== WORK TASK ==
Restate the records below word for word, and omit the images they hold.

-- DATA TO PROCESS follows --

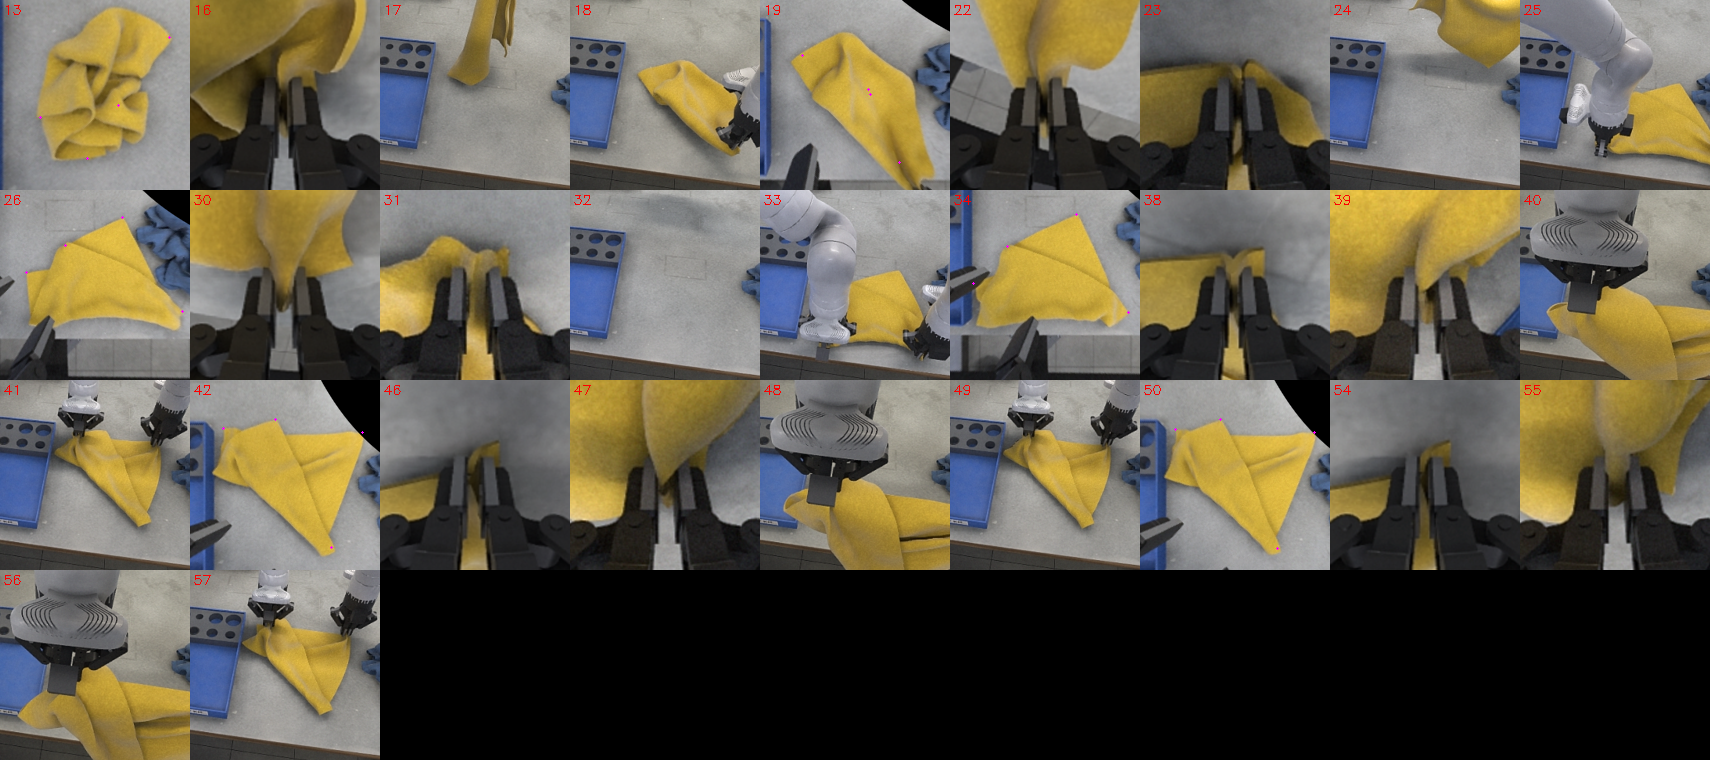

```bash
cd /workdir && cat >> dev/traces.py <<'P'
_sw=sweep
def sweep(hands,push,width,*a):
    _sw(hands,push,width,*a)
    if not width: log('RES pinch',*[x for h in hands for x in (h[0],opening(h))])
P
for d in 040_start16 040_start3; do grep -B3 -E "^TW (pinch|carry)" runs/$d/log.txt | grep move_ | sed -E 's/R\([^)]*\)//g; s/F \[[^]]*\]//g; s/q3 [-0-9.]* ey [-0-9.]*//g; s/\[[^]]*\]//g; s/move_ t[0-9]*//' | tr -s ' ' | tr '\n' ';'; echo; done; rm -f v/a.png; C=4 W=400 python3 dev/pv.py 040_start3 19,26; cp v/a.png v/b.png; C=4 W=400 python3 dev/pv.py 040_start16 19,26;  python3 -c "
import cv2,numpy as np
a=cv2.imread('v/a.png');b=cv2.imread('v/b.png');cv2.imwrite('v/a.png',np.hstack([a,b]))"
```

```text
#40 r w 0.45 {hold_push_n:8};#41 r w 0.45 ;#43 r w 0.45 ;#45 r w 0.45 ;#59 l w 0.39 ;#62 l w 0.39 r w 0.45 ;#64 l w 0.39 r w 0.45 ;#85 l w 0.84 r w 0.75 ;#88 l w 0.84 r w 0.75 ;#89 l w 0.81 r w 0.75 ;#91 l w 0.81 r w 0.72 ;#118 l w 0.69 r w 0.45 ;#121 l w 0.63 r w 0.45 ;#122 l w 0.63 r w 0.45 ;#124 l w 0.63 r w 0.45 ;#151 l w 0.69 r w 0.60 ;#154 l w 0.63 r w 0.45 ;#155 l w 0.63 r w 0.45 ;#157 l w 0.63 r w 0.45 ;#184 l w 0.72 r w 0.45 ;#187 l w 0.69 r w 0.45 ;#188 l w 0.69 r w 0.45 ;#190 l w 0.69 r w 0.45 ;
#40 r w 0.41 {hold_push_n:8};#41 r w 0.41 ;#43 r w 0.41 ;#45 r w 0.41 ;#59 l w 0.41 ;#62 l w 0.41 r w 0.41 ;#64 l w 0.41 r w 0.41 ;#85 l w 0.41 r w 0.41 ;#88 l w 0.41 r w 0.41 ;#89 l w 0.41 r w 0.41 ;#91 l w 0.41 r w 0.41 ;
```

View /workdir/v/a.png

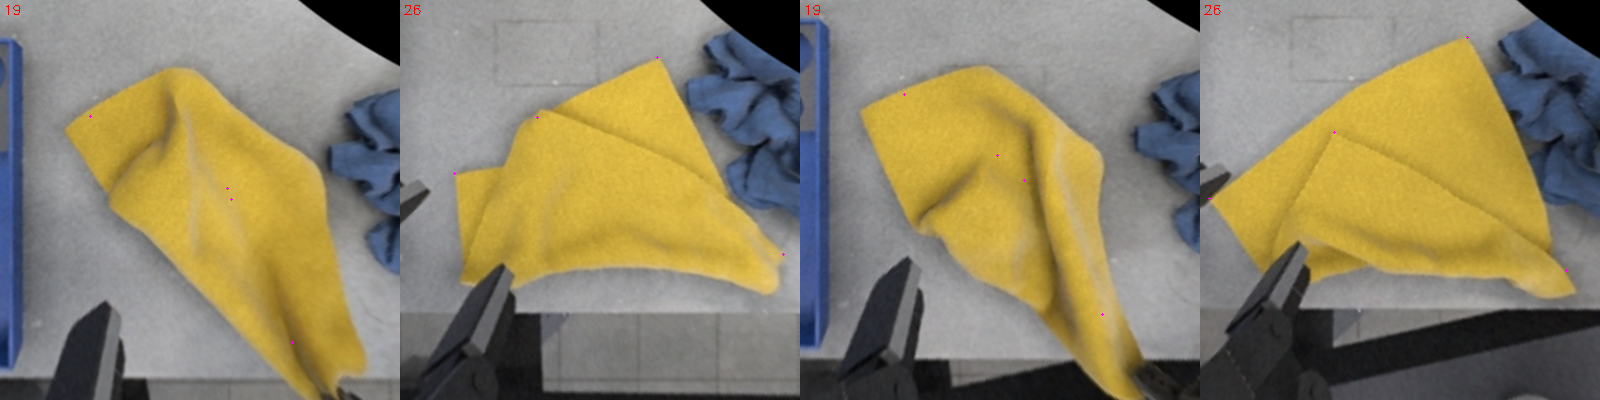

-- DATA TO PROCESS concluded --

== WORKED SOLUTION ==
```bash
cd /workdir && cat >> dev/traces.py <<'P'
_sw=sweep
def sweep(hands,push,width,*a):
    _sw(hands,push,width,*a)
    if not width: log('RES pinch',*[x for h in hands for x in (h[0],opening(h))])
P
for d in 040_start16 040_start3; do grep -B3 -E "^TW (pinch|carry)" runs/$d/log.txt | grep move_ | sed -E 's/R\([^)]*\)//g; s/F \[[^]]*\]//g; s/q3 [-0-9.]* ey [-0-9.]*//g; s/\[[^]]*\]//g; s/move_ t[0-9]*//' | tr -s ' ' | tr '\n' ';'; echo; done; rm -f v/a.png; C=4 W=400 python3 dev/pv.py 040_start3 19,26; cp v/a.png v/b.png; C=4 W=400 python3 dev/pv.py 040_start16 19,26;  python3 -c "
import cv2,numpy as np
a=cv2.imread('v/a.png');b=cv2.imread('v/b.png');cv2.imwrite('v/a.png',np.hstack([a,b]))"
```

```text
#40 r w 0.45 {hold_push_n:8};#41 r w 0.45 ;#43 r w 0.45 ;#45 r w 0.45 ;#59 l w 0.39 ;#62 l w 0.39 r w 0.45 ;#64 l w 0.39 r w 0.45 ;#85 l w 0.84 r w 0.75 ;#88 l w 0.84 r w 0.75 ;#89 l w 0.81 r w 0.75 ;#91 l w 0.81 r w 0.72 ;#118 l w 0.69 r w 0.45 ;#121 l w 0.63 r w 0.45 ;#122 l w 0.63 r w 0.45 ;#124 l w 0.63 r w 0.45 ;#151 l w 0.69 r w 0.60 ;#154 l w 0.63 r w 0.45 ;#155 l w 0.63 r w 0.45 ;#157 l w 0.63 r w 0.45 ;#184 l w 0.72 r w 0.45 ;#187 l w 0.69 r w 0.45 ;#188 l w 0.69 r w 0.45 ;#190 l w 0.69 r w 0.45 ;
#40 r w 0.41 {hold_push_n:8};#41 r w 0.41 ;#43 r w 0.41 ;#45 r w 0.41 ;#59 l w 0.41 ;#62 l w 0.41 r w 0.41 ;#64 l w 0.41 r w 0.41 ;#85 l w 0.41 r w 0.41 ;#88 l w 0.41 r w 0.41 ;#89 l w 0.41 r w 0.41 ;#91 l w 0.41 r w 0.41 ;
```

View /workdir/v/a.png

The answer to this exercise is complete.